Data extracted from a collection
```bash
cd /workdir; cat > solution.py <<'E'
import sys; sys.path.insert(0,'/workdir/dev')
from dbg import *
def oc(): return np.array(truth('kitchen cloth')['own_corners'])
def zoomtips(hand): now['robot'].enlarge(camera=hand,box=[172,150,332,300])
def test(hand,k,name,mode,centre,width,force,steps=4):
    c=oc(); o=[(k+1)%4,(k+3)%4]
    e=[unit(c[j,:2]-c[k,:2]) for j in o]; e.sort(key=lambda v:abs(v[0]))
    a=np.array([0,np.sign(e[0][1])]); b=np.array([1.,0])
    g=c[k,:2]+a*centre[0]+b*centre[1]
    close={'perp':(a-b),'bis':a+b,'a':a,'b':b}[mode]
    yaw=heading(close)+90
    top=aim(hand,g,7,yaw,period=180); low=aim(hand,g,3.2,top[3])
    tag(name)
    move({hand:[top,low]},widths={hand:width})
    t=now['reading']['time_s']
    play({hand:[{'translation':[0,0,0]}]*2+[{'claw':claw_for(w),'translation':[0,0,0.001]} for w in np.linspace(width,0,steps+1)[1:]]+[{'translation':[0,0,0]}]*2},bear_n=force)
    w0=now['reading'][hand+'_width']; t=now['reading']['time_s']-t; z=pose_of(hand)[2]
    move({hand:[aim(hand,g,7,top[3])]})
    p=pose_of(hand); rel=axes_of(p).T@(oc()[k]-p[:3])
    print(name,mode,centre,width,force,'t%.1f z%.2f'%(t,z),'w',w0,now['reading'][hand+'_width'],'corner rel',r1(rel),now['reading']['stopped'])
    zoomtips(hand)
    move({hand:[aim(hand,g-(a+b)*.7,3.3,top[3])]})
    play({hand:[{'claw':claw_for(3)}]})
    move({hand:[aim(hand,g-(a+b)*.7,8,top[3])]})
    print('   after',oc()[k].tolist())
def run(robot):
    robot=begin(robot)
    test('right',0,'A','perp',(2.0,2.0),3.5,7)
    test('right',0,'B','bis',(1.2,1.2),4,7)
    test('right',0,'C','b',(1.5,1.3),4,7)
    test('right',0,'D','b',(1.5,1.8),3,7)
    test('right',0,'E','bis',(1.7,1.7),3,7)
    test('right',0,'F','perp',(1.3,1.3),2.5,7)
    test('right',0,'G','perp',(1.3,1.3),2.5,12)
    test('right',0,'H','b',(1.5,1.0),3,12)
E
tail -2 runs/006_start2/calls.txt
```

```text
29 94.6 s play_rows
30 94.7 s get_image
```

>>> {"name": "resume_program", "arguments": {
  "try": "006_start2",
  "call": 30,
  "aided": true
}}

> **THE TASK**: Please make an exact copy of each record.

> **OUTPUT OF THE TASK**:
```bash
cd /workdir; cat > solution.py <<'E'
import sys; sys.path.insert(0,'/workdir/dev')
from dbg import *
def oc(): return np.array(truth('kitchen cloth')['own_corners'])
def zoomtips(hand): now['robot'].enlarge(camera=hand,box=[172,150,332,300])
def test(hand,k,name,mode,centre,width,force,steps=4):
    c=oc(); o=[(k+1)%4,(k+3)%4]
    e=[unit(c[j,:2]-c[k,:2]) for j in o]; e.sort(key=lambda v:abs(v[0]))
    a=np.array([0,np.sign(e[0][1])]); b=np.array([1.,0])
    g=c[k,:2]+a*centre[0]+b*centre[1]
    close={'perp':(a-b),'bis':a+b,'a':a,'b':b}[mode]
    yaw=heading(close)+90
    top=aim(hand,g,7,yaw,period=180); low=aim(hand,g,3.2,top[3])
    tag(name)
    move({hand:[top,low]},widths={hand:width})
    t=now['reading']['time_s']
    play({hand:[{'translation':[0,0,0]}]*2+[{'claw':claw_for(w),'translation':[0,0,0.001]} for w in np.linspace(width,0,steps+1)[1:]]+[{'translation':[0,0,0]}]*2},bear_n=force)
    w0=now['reading'][hand+'_width']; t=now['reading']['time_s']-t; z=pose_of(hand)[2]
    move({hand:[aim(hand,g,7,top[3])]})
    p=pose_of(hand); rel=axes_of(p).T@(oc()[k]-p[:3])
    print(name,mode,centre,width,force,'t%.1f z%.2f'%(t,z),'w',w0,now['reading'][hand+'_width'],'corner rel',r1(rel),now['reading']['stopped'])
    zoomtips(hand)
    move({hand:[aim(hand,g-(a+b)*.7,3.3,top[3])]})
    play({hand:[{'claw':claw_for(3)}]})
    move({hand:[aim(hand,g-(a+b)*.7,8,top[3])]})
    print('   after',oc()[k].tolist())
def run(robot):
    robot=begin(robot)
    test('right',0,'A','perp',(2.0,2.0),3.5,7)
    test('right',0,'B','bis',(1.2,1.2),4,7)
    test('right',0,'C','b',(1.5,1.3),4,7)
    test('right',0,'D','b',(1.5,1.8),3,7)
    test('right',0,'E','bis',(1.7,1.7),3,7)
    test('right',0,'F','perp',(1.3,1.3),2.5,7)
    test('right',0,'G','perp',(1.3,1.3),2.5,12)
    test('right',0,'H','b',(1.5,1.0),3,12)
E
tail -2 runs/006_start2/calls.txt
```

```text
29 94.6 s play_rows
30 94.7 s get_image
```

>>> {"name": "resume_program", "arguments": {
  "try": "006_start2",
  "call": 30,
  "aided": true
}}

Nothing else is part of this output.